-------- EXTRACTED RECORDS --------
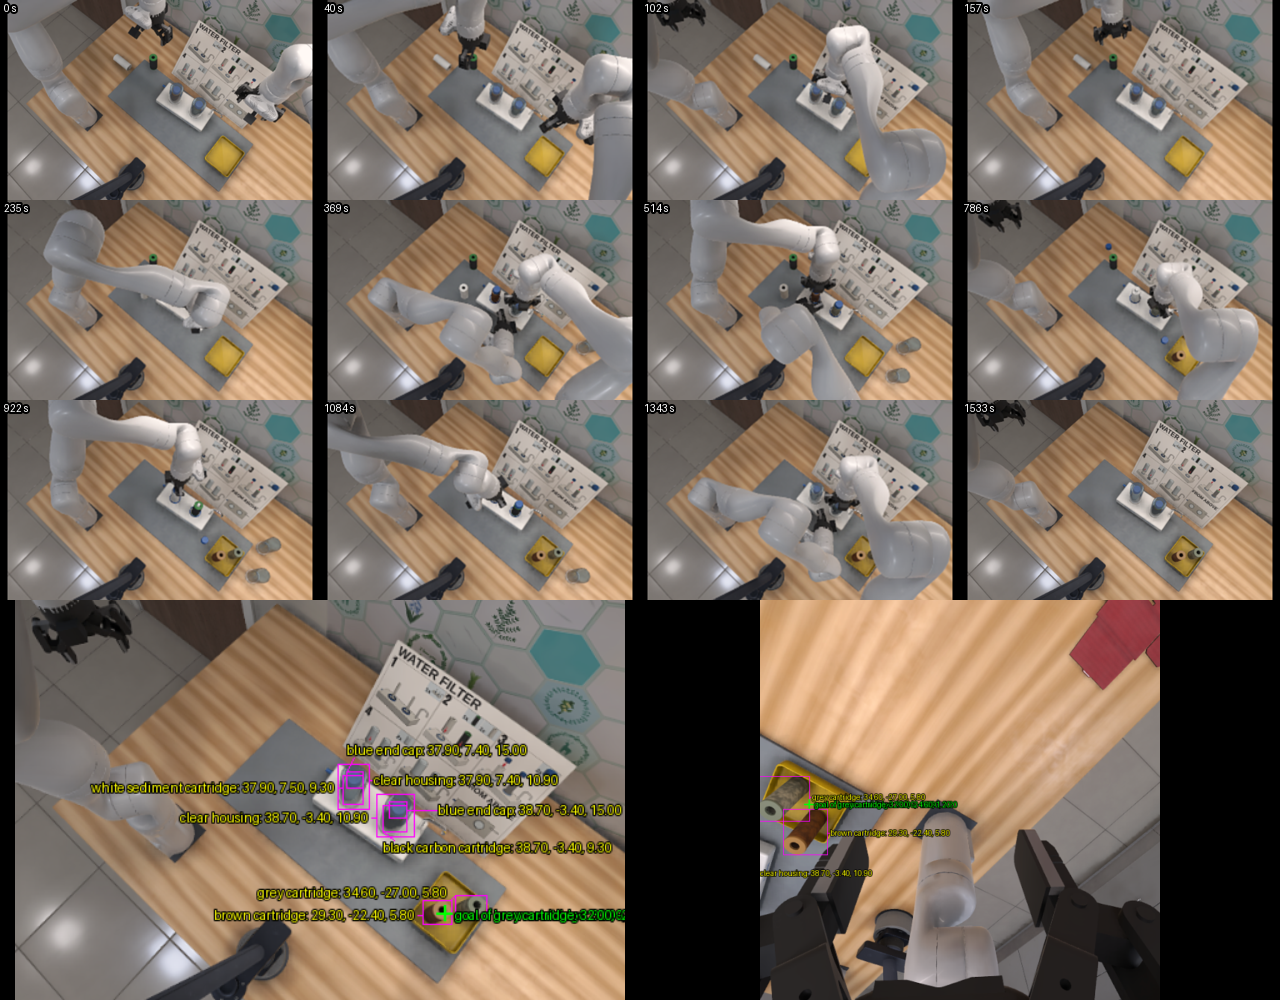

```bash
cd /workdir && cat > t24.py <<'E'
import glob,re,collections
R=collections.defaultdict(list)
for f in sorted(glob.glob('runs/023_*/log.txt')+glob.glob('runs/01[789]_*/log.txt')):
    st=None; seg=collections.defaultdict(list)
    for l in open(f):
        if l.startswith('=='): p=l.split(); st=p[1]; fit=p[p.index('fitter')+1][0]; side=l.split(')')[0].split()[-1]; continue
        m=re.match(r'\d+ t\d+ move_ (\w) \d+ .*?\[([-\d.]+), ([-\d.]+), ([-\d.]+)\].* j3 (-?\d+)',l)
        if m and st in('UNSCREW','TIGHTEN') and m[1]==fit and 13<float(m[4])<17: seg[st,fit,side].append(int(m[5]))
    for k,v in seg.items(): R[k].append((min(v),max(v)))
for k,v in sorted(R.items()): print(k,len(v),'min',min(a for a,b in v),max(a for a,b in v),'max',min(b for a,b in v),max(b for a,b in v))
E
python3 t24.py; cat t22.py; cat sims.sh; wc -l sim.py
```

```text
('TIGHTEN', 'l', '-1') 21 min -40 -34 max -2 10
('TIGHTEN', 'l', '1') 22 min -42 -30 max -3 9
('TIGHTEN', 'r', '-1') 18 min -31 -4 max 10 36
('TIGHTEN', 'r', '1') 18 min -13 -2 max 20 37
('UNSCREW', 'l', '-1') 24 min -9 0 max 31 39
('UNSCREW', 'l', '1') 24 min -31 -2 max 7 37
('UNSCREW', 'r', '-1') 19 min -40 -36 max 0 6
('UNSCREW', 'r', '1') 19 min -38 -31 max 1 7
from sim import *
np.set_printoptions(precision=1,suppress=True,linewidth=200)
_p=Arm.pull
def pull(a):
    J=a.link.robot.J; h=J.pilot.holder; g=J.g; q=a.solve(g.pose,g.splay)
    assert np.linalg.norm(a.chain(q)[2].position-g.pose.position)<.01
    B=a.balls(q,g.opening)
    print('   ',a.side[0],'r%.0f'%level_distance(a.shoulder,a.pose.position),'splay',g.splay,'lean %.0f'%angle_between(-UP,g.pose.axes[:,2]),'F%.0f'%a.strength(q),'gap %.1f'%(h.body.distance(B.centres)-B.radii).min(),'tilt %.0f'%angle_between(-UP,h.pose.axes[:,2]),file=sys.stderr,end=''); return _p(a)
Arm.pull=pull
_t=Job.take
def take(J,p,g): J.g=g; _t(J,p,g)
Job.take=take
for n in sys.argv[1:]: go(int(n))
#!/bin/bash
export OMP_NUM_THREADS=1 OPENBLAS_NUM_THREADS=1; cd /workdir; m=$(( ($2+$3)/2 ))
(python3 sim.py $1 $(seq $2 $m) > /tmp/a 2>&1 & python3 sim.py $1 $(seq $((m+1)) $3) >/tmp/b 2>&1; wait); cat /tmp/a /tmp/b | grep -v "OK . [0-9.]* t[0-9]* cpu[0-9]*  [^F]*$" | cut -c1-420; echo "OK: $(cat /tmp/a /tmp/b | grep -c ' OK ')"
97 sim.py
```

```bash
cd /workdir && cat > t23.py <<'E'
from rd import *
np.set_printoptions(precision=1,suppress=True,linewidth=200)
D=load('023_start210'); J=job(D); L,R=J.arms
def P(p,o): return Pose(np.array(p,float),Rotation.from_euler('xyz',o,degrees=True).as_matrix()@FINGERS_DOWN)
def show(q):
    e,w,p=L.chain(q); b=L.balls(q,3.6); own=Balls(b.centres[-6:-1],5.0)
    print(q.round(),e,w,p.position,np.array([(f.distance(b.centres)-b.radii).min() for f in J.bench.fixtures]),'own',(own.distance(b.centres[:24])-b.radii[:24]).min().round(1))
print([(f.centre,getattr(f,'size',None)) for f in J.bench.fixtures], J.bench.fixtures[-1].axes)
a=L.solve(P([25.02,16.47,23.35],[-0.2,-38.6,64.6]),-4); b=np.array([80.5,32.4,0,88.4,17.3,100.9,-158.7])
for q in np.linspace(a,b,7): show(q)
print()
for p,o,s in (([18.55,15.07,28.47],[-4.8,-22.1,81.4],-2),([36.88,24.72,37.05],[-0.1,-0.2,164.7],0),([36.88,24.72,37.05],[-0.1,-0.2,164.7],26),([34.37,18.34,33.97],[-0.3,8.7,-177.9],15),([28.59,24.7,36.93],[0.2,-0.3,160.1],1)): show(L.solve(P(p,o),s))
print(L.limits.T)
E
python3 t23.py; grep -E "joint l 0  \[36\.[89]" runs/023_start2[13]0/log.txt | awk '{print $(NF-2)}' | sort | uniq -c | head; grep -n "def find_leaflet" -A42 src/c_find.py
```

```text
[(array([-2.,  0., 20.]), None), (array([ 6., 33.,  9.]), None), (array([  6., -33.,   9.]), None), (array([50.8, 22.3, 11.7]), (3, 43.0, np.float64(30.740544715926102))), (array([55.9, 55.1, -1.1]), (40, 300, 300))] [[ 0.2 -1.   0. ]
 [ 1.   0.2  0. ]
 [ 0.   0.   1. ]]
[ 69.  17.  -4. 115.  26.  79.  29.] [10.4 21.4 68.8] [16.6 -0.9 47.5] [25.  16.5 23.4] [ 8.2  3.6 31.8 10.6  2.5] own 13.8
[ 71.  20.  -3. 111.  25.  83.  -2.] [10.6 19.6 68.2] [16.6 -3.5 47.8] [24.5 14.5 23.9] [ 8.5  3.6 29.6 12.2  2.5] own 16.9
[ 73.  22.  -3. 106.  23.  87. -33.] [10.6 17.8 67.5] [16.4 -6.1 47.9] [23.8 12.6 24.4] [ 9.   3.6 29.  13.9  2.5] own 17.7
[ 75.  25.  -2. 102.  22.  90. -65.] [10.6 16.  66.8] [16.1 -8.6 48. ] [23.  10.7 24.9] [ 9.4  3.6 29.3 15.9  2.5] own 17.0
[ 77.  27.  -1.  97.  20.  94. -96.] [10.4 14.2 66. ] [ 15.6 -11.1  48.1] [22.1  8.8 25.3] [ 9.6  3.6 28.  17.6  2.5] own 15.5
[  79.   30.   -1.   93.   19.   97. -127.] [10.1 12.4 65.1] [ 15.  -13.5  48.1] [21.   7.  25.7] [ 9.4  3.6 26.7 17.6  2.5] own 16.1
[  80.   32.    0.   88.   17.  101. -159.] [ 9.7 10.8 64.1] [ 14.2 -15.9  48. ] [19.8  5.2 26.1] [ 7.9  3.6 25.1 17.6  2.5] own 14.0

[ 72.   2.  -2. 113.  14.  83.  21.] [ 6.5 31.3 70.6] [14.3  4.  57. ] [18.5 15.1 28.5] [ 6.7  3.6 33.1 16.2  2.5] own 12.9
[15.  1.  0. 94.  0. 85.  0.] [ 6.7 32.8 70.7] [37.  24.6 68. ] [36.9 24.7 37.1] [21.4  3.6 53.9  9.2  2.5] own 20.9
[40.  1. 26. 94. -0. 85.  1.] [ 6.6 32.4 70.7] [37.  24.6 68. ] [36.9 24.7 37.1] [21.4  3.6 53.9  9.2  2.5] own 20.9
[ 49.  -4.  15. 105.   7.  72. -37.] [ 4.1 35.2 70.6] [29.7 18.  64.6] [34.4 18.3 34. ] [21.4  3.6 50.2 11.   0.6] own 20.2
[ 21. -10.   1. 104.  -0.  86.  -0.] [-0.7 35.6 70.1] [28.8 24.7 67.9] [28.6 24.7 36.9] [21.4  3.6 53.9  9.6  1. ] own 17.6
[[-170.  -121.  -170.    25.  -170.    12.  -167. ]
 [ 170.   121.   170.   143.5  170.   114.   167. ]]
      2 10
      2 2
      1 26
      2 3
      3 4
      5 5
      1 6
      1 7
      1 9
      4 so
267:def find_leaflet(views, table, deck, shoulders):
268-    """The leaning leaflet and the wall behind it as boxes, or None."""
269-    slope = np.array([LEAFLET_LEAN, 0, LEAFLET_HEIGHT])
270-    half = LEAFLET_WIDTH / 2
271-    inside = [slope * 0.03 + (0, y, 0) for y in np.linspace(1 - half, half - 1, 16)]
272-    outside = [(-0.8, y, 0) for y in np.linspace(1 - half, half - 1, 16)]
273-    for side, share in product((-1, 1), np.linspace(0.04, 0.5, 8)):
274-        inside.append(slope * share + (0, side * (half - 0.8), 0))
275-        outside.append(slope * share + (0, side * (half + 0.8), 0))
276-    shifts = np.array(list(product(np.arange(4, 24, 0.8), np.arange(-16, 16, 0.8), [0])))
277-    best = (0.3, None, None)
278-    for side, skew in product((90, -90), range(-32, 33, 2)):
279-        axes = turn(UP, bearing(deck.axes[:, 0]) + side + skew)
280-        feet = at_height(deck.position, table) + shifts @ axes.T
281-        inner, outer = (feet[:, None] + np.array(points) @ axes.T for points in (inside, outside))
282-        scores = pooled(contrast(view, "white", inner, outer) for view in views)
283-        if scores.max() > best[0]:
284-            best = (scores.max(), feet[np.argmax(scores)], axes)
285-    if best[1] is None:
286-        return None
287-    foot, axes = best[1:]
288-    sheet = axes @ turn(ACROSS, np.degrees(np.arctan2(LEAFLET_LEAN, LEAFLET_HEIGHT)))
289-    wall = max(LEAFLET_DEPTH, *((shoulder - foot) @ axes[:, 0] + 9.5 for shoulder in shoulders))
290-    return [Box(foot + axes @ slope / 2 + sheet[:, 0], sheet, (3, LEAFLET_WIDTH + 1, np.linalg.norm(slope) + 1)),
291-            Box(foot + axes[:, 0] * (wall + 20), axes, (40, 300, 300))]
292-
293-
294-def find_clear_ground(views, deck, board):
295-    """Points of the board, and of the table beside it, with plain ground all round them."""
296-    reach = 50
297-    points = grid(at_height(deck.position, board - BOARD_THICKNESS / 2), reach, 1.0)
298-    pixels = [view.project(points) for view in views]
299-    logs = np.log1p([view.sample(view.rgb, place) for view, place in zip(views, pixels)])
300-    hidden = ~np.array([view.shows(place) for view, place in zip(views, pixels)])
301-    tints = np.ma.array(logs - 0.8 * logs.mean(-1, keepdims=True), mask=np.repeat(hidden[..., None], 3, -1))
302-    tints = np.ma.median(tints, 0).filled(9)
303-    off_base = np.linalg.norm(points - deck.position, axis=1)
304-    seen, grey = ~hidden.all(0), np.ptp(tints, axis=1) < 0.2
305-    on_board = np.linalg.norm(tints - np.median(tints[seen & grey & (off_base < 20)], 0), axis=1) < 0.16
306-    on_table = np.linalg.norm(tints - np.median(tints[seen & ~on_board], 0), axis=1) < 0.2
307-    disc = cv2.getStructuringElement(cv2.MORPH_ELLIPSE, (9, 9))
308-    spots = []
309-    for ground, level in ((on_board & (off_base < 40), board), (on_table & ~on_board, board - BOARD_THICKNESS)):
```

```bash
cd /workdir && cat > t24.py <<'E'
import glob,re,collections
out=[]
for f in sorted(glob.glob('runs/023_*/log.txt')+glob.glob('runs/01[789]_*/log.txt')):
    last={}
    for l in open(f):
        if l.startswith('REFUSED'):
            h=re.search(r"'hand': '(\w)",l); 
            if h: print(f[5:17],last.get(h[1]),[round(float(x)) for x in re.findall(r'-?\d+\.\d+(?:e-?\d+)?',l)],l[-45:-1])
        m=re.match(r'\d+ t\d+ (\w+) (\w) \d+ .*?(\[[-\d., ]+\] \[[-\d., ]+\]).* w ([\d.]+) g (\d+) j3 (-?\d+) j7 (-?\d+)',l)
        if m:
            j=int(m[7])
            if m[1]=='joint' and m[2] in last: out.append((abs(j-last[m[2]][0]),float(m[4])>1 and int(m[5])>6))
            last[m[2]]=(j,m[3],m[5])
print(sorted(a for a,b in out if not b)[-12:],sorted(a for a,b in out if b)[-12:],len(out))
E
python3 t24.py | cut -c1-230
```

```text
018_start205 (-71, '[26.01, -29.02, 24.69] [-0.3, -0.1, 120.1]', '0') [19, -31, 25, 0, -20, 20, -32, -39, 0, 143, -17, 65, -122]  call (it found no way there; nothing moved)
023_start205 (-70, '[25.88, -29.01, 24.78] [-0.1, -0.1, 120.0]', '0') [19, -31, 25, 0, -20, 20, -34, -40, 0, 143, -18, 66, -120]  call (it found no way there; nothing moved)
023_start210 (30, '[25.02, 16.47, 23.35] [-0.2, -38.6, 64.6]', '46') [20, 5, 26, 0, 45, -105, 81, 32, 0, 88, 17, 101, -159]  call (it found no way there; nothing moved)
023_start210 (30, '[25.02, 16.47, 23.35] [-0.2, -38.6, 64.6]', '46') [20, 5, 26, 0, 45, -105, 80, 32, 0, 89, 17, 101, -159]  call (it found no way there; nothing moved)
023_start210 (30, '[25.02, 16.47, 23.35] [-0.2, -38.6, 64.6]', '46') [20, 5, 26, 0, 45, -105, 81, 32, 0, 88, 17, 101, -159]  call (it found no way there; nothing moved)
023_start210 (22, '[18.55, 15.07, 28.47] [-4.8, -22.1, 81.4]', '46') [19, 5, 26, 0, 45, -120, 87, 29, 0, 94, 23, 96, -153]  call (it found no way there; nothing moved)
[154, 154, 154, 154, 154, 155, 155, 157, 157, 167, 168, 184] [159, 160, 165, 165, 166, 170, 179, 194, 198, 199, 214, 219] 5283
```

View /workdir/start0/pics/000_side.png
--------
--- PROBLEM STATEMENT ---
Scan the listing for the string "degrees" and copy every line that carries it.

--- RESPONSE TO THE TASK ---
def P(p,o): return Pose(np.array(p,float),Rotation.from_euler('xyz',o,degrees=True).as_matrix()@FINGERS_DOWN)
288-    sheet = axes @ turn(ACROSS, np.degrees(np.arctan2(LEAFLET_LEAN, LEAFLET_HEIGHT)))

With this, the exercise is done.